Leptocaris: Living on the Edge

Some of the most remarkable faunal diversity in the marine environment is to be found in the interstitial spaces between grains of sand. Grazers, predators and scavengers can be found creating entire food webs at scales of less than one millimetre. The minute crustaceans known as copepods are among the more abundant inhabitants of the interstitial, and today's subject, Leptocaris, is among those interstitial copepods.

Dorsal habitus of female (left) and male Leptocaris ryukyuensis, from Song et al. (2012).


Leptocaris contains more than twenty-five species of extremely slender, cylindrical harpacticoid copepods growing to a bit over half a millimetre in length. Characteristic features of the genus include having the maxillipeds (one of the pairs of appendages making up the mouthparts) reduced or lost, and the proximal part of the endopod of the first swimming leg bearing a special anteriorly directed seta with a terminal comb (Song et al. 2012). Representatives of this genus have been collected from localities around the world though mostly in the Northern Hemisphere. Nevertheless, one can't help wondering how much of the genus' apparent rarity in the Southern Hemisphere is an artefact of low collection effort. This possibility should also be kept in mind when considering differences in the ranges of individual species: whereas many have only been collected from single localities (Song et al. 2012), the species L. trisetosus has been found from Finland to the Bahamas to South Africa, as well as in Korea with the last population being treated as a distinct subspecies (Lee & Chang 2008).
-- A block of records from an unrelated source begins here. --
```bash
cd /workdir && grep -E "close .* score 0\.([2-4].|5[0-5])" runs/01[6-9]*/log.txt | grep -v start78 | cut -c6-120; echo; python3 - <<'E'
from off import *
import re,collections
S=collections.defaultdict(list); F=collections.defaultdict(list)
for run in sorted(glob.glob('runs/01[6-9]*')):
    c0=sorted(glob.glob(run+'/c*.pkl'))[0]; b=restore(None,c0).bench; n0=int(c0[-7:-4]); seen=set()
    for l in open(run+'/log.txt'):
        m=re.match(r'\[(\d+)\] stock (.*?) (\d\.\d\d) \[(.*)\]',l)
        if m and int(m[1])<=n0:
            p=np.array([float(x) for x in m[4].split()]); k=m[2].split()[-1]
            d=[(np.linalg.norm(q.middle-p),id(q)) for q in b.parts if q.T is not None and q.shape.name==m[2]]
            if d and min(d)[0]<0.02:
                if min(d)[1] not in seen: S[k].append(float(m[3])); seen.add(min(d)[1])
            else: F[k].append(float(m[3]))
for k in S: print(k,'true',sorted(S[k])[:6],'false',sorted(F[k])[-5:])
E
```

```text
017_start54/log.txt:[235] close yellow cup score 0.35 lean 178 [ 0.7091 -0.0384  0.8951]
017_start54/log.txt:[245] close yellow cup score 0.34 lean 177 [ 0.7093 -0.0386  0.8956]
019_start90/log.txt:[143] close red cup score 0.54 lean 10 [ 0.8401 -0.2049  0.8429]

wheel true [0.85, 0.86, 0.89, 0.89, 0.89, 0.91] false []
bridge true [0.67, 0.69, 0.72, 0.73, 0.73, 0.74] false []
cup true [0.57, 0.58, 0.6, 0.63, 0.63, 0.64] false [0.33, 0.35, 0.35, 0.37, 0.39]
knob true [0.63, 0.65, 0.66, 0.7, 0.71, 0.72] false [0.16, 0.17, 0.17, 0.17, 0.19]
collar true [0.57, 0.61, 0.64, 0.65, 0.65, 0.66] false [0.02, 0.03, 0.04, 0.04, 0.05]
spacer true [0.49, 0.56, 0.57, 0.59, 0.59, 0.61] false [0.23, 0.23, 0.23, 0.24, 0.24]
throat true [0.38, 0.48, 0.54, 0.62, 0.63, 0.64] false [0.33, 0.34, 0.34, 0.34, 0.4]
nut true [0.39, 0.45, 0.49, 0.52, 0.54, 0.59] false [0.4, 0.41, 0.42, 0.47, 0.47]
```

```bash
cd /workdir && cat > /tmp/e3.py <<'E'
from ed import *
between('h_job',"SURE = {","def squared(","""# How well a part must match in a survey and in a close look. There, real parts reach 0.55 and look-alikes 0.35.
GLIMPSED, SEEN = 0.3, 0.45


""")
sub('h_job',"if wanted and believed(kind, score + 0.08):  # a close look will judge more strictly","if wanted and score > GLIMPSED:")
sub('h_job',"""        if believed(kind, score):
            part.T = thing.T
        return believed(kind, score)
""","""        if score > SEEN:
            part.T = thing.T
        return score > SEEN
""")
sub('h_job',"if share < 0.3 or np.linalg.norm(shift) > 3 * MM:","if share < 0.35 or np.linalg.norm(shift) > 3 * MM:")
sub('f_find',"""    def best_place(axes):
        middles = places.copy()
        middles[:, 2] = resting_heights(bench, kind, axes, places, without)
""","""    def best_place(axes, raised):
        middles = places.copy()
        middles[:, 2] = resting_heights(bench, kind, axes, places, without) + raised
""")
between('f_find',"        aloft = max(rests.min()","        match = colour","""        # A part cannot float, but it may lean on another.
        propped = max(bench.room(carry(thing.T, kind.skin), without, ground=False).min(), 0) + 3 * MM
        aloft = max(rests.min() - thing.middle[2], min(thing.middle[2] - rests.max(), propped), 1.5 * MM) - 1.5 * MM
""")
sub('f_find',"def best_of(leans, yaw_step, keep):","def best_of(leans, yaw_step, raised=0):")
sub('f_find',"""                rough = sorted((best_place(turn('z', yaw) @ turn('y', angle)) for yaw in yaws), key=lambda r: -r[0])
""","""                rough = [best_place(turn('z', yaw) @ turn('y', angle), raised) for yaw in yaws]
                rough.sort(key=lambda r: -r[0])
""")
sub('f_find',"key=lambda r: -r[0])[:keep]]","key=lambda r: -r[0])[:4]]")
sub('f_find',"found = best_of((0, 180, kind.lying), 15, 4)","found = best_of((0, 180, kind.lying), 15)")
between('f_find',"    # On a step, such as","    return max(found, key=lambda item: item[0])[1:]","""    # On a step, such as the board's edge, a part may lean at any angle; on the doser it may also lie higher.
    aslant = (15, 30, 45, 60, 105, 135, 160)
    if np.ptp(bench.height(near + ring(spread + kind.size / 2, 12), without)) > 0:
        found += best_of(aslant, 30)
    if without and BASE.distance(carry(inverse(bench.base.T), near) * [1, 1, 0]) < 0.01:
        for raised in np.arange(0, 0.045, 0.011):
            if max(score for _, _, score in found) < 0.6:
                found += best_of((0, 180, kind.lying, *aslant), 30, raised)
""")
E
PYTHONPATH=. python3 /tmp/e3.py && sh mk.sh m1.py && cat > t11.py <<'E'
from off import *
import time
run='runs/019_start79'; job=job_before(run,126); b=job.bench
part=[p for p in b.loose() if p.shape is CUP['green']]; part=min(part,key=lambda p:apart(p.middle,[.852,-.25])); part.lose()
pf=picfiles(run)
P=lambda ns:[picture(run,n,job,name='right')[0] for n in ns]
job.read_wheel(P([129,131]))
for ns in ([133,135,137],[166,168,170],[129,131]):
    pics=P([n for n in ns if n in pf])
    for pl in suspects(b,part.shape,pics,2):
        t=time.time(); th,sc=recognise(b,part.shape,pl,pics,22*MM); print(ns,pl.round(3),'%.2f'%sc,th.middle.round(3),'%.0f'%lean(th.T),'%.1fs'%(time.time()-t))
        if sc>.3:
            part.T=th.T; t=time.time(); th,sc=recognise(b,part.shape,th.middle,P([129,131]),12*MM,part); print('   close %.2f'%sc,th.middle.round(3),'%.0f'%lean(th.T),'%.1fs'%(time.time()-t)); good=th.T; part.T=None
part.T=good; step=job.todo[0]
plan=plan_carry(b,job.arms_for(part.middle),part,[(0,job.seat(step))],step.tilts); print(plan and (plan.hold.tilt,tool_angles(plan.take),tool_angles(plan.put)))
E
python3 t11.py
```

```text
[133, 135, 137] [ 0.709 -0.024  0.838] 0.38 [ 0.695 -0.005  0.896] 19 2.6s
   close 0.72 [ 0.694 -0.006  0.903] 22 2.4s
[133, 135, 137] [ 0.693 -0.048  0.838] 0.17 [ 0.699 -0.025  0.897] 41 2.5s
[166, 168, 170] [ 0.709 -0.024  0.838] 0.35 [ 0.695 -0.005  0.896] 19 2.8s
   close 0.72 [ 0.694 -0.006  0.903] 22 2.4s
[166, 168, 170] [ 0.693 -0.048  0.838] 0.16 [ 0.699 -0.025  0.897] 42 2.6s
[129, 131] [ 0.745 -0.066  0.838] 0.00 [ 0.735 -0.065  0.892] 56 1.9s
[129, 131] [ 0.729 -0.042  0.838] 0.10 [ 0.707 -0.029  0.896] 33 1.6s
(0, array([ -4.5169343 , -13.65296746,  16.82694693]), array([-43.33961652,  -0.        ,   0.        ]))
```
The majority of collections of Leptocaris have been from among sand but the genus has also been found in other microhabitats. In general, they are found in sediments with a high organic content. They are found in euryhaline and eurythermal habitats: that is, locations subject to wide variations in salinity and temperature. These may include beaches and brackish pools. They have been found among decomposing leaves in mangrove swamps (offhand, I haven't found if the diet of Leptocaris has been firmly established but I suspect they are probably detritivores). One species, L. kunzi, was described from an estuarine lake in Louisiana; another, L. stromatolicolus, is known from among stromatolites in Mexico. Two species, L. brevicornis and L. sibiricus, have even been found in continental fresh waters in Europe as well as in coastal brackish waters (Song et al. 2012). Overall, Leptocaris species seem to be most abundant in marginal habitats that may be too harsh and unstable for other copepods, making them fronteir harpacticoids.

REFERENCES

Lee, J. M., & C. Y. Chang. 2008. Copepods of the genus Leptocaris (Harpacticoida: Darcythompsoniidae) from salt marshes in South Korea. Korean Journal of Systematic Zoology 24 (1): 89–98.

Song, S. J., H.-U. Dahms & J. S. Khim. 2012. A review of Leptocaris including a description of L. ryukyuensis sp. nov. (Copepoda: Harpacticoida: Darcythompsoniidae). Journal of the Marine Biological Association of the United Kingdom 92 (5): 1073–1081.